「不気味の谷」に落ちる

 リアル過ぎる『Xbox 360』用ゲームと「不気味の谷」現象を読んで。
 
 最先端のコンピュータ・グラフィックス技術を駆使してフォトリアルなキャラクターを作り上げようとすればするほど、逆にリアルさから遠ざかっていってしまうことを「不気味の谷」現象と呼ぶそうです。

人間のアバターが写真のようにリアルになった場合はどうだろうか?ここで奇妙なことが起こる。人間の脳は反発して、わずかに完璧さに届かない、些細な点に注意を向けるようになる。アバターのリアリズムはこのとき、突如として不気味の谷に転がり落ちる――そして、アバターはゾンビのように見え始める。

 これ分かる。すごく良く分かる。Xbox は持ってないし、コンピュータゲーム自体やらないのでナオミ・ワッツがどんなふうにゾンビ的なのかは良く分かりませんが、映画ポーラー・エクスプレスのテレビCMを見たときにやたらと気持ち悪かったのをよく憶えていて、たぶんあれに似た感じなんだろうと理解しています。
 Amazon のレヴューによれば「俳優の動きを、細かい表情の変化まですべてCGに取り込む「パフォーマンス・キャプチャー」という手法を使った」そうなのですが、その凝りに凝った最新の技術が、逆に「不気味さ」を生む原因になってしまったようです。あの主人公の少年の顔はまるで老人のようだったもんなぁ。

 Wired News の記事でもうひとつおもしろいのは、
史上最高と言うべき連載漫画『カルビンとホッブス』[邦訳集英社刊]にしても、作者のビル・ワターソン氏は1枚のページ上にいくつかのシンプルなスケッチを並べただけで登場人物の生き生きとした感情を描き出すことに成功している。アバターが漫画のようなタッチで描かれていれば、人間の脳は見たものをリアルな像に近づけるために空白の部分を補う。

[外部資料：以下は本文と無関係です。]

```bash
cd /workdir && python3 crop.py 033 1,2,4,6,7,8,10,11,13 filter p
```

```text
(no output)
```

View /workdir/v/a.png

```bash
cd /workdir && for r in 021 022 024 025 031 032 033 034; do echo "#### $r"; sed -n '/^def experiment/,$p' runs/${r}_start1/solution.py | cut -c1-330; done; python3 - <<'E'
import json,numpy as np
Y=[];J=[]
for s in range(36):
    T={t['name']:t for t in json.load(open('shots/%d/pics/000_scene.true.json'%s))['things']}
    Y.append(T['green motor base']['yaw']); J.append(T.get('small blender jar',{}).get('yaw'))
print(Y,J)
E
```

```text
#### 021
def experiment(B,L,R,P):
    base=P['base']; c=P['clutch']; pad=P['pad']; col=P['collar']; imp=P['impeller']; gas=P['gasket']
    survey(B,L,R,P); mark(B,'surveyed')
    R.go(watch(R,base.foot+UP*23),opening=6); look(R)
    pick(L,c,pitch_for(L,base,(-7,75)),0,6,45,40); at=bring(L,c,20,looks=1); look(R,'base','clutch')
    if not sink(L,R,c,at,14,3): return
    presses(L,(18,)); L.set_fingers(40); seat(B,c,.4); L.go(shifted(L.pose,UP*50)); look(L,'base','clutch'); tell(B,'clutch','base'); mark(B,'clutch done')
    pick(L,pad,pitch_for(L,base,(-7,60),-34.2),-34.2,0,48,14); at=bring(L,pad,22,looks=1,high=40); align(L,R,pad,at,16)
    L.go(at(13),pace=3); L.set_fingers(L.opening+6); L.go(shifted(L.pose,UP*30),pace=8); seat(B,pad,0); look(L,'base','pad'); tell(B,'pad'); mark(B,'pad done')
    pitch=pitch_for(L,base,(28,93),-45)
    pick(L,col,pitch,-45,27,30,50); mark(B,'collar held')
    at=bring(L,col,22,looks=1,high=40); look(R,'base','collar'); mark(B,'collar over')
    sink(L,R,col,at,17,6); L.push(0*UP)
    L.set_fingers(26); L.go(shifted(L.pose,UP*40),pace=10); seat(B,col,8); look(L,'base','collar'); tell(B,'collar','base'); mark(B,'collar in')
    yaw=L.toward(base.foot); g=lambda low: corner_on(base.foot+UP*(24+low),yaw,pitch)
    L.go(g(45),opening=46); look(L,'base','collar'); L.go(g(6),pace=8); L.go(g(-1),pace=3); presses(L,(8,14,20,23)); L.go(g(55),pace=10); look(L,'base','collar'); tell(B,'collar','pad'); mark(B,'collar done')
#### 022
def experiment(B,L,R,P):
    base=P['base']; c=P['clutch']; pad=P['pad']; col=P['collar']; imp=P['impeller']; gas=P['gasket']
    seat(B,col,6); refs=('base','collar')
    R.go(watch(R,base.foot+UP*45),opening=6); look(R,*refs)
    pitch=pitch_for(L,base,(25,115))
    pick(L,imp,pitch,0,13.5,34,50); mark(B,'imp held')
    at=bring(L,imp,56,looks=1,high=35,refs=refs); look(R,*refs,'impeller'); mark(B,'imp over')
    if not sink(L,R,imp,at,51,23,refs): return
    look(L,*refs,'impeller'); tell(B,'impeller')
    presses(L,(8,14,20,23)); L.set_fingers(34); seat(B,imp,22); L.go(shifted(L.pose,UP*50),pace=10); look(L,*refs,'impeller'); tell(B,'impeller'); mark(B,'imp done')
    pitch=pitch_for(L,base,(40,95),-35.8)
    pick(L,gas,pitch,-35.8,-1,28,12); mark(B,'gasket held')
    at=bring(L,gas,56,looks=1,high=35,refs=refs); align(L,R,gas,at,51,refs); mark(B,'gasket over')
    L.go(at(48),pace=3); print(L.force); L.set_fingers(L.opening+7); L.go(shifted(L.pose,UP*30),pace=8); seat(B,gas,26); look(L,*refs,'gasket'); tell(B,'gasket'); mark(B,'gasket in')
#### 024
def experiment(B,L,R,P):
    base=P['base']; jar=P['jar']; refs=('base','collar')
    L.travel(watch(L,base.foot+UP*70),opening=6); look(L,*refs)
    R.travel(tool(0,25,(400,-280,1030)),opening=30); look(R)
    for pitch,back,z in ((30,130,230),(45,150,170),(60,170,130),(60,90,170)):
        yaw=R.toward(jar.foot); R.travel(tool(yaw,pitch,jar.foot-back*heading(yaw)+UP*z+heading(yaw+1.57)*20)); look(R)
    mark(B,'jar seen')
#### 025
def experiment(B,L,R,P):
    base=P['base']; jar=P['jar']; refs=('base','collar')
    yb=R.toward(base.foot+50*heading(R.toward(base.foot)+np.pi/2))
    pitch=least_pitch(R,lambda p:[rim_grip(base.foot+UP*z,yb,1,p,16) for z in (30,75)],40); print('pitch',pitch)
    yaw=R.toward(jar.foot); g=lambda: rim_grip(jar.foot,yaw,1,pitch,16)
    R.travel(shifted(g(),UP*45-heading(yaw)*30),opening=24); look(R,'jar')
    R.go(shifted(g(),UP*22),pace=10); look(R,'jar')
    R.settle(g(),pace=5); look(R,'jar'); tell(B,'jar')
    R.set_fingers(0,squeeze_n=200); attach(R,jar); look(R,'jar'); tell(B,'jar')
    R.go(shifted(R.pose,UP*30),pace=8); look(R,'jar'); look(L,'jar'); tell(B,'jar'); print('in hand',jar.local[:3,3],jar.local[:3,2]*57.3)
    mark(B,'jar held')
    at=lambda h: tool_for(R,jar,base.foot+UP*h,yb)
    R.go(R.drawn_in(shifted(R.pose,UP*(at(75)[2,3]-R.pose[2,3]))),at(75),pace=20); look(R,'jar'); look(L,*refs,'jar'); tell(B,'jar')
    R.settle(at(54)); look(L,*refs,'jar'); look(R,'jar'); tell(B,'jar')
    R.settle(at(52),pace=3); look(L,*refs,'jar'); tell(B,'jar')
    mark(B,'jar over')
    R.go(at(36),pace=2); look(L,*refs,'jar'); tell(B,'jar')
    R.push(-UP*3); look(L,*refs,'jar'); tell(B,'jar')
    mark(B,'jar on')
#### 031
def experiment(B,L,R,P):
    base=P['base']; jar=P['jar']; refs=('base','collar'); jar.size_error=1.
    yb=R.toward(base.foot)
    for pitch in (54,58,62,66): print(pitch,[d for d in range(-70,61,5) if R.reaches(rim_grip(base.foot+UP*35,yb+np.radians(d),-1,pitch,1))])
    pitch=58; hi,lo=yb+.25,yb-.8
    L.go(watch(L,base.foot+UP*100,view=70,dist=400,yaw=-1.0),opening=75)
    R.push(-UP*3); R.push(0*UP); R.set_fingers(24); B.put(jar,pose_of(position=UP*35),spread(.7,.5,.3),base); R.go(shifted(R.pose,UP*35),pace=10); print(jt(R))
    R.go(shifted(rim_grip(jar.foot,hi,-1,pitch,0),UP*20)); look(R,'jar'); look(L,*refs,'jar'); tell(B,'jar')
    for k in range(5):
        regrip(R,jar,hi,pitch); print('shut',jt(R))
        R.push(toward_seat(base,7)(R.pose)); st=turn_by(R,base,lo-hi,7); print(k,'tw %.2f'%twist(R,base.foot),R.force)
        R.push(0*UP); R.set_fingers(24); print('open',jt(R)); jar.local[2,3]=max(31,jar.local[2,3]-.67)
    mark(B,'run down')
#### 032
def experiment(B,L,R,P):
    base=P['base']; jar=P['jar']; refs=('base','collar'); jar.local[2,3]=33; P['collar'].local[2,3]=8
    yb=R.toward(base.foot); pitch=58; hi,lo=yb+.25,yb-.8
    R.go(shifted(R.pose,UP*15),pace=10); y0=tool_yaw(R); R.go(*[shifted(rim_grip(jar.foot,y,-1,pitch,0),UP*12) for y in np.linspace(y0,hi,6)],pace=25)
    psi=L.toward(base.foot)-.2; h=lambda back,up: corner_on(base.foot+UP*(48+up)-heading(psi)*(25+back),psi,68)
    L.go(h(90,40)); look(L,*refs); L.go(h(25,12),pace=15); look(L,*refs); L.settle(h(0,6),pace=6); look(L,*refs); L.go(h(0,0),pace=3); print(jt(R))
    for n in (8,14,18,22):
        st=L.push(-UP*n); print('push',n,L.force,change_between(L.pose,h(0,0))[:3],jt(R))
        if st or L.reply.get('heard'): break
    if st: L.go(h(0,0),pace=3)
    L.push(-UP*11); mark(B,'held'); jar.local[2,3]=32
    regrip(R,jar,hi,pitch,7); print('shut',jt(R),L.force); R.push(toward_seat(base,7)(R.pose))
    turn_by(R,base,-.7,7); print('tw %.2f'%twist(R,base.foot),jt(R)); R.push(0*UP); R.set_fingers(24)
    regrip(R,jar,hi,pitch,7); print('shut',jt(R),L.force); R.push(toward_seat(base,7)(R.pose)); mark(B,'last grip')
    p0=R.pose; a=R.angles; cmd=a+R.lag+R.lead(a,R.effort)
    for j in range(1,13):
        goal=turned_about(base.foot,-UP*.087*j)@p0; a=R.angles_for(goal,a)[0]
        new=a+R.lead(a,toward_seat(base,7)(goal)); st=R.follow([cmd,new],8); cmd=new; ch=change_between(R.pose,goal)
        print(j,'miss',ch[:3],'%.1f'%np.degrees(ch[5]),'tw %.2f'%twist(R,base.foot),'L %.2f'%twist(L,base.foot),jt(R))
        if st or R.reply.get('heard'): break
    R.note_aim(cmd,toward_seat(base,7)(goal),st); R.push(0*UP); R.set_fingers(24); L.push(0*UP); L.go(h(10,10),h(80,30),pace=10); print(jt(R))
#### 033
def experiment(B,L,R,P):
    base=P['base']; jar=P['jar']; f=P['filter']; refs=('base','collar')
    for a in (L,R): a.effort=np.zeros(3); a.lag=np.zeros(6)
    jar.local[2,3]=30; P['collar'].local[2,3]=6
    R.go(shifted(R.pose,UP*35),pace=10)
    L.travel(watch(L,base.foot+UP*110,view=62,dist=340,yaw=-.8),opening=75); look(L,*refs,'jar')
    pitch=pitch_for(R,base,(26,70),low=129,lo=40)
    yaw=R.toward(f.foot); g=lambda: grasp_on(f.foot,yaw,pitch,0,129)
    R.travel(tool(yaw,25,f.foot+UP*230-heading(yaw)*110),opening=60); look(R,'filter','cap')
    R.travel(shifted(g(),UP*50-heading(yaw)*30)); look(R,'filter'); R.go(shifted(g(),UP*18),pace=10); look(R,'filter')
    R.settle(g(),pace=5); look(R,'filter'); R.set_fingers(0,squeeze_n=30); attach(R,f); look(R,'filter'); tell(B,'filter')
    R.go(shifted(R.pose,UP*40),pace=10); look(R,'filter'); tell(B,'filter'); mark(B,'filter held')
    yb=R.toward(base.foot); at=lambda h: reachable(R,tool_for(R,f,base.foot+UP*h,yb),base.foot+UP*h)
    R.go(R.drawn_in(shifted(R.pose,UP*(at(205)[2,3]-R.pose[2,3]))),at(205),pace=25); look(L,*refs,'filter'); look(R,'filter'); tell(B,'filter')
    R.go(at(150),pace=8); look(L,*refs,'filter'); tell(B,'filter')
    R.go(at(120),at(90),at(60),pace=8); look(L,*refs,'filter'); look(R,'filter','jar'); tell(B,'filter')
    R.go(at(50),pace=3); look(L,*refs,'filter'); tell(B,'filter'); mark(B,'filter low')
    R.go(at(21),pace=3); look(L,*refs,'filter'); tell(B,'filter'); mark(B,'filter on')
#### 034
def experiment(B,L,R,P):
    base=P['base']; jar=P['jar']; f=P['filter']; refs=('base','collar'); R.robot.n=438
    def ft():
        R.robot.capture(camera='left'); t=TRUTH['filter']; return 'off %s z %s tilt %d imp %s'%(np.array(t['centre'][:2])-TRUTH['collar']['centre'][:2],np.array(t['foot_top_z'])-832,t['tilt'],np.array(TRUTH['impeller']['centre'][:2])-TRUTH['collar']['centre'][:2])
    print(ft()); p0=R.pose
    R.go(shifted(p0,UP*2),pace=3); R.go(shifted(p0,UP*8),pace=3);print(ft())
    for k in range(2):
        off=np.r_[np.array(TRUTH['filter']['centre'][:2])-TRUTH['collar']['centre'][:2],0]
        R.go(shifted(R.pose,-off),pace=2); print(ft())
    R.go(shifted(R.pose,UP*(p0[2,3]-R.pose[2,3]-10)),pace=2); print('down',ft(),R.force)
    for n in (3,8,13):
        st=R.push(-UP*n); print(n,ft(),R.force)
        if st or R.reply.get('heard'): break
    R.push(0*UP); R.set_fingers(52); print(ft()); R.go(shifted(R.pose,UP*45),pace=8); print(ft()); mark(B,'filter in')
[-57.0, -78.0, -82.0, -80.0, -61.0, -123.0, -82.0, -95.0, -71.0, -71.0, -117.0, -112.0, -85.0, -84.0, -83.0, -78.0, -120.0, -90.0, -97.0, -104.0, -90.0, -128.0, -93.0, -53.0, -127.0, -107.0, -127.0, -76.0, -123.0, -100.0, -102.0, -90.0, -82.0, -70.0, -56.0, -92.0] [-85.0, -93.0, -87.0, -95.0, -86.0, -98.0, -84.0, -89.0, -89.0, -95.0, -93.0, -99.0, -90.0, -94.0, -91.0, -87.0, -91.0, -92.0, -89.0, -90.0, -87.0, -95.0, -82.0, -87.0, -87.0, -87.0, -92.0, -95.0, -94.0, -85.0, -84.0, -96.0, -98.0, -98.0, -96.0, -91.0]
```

 というところです。人の心にいつまでも残る素晴らしい作品は、全てを描ききってしまわないで、人が頭の中で、その人なりの「リアルな像」を作り上げることを許すための「空白の部分」が残されているものなのかもしれません。

 日本のアニメーションや浮世絵など、奥行きや立体感・質感などの表現を最低限にとどめた、「スーパーフラット」と呼ばれる作画方法は、「空白の部分」が残されている典型的な例といえます。「スーパーフラット」では、何も描かれていない余白の部分がどのように残されているかがとても重要視されているのもうなずけます。